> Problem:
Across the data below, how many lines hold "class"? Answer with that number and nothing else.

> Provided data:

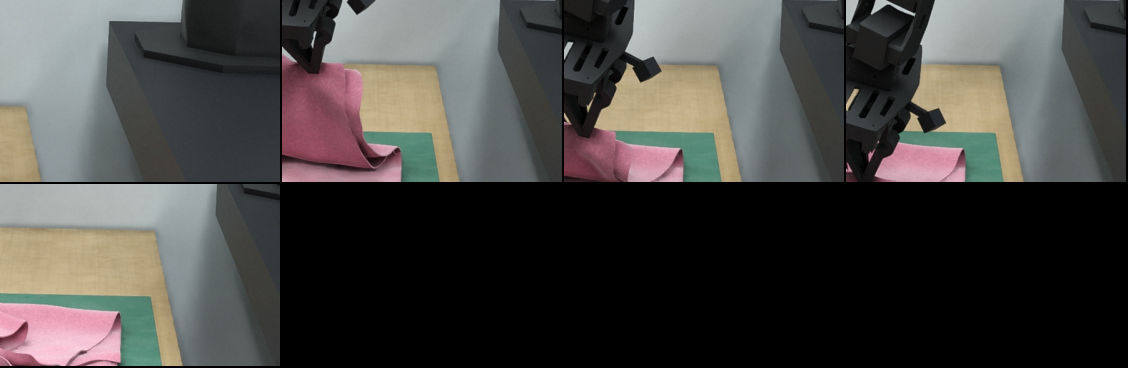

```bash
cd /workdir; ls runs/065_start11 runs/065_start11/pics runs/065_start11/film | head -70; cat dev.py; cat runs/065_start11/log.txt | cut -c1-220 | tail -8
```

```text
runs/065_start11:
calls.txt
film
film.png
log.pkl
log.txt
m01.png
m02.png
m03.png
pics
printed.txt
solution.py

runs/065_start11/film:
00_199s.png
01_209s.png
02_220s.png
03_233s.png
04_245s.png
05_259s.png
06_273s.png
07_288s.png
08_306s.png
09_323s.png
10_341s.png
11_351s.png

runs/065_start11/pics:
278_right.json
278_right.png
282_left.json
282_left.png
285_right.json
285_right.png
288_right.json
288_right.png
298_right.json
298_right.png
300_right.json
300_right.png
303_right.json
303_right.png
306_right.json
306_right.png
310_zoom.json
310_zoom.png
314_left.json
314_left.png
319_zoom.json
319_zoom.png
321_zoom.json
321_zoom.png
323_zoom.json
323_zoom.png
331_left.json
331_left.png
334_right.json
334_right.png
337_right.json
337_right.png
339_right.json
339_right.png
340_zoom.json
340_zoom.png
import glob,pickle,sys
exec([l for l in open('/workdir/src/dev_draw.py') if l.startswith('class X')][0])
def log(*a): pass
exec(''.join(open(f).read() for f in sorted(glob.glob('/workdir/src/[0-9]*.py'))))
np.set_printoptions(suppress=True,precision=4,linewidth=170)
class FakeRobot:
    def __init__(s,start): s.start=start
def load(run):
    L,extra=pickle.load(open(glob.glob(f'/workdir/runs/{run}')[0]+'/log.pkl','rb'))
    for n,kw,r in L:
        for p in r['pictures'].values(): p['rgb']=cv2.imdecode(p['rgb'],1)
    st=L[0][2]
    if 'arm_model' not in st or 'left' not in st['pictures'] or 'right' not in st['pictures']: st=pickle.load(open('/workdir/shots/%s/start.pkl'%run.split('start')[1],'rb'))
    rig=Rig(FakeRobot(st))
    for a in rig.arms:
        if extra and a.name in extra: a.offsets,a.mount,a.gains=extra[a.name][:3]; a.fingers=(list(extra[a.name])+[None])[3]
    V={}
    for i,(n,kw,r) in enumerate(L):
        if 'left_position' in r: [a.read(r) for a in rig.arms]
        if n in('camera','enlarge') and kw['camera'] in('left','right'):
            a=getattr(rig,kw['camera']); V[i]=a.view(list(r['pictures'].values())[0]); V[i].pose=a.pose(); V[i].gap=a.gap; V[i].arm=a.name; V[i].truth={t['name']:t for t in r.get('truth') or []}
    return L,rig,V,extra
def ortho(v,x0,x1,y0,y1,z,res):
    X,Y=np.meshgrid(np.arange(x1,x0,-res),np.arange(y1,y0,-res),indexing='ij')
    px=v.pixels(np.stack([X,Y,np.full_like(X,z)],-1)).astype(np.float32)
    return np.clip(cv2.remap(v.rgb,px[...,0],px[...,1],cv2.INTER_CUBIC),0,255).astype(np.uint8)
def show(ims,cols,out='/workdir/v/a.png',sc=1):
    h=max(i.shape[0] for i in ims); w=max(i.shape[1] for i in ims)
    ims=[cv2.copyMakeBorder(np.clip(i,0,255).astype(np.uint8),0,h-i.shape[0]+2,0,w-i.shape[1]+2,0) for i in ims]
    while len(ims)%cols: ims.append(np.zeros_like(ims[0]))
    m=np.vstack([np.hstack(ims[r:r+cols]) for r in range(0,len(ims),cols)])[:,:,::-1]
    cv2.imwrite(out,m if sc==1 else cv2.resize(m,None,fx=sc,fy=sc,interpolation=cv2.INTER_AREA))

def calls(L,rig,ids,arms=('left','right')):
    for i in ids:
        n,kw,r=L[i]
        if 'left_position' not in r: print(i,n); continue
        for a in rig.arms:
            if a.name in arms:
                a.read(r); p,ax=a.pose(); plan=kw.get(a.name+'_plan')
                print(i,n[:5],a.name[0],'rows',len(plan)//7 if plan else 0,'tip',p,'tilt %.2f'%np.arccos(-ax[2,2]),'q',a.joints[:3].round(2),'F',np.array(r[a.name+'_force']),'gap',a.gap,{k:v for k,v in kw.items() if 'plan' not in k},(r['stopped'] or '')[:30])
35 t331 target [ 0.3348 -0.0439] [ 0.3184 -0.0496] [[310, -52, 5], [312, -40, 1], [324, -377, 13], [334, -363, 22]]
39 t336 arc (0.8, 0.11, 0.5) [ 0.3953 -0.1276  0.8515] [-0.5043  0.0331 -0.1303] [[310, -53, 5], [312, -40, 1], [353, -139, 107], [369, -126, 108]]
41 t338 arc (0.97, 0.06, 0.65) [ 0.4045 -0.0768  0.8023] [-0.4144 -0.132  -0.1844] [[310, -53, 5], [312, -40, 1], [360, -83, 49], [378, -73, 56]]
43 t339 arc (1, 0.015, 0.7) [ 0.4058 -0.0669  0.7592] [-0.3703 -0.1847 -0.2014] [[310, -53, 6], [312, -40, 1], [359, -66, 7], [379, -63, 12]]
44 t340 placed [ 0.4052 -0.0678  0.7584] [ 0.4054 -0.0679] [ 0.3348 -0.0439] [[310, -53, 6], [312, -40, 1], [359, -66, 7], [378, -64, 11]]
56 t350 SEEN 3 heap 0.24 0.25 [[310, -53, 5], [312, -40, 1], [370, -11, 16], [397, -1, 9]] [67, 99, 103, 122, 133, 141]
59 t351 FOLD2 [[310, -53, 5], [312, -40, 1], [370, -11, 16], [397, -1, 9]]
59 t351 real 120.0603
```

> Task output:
2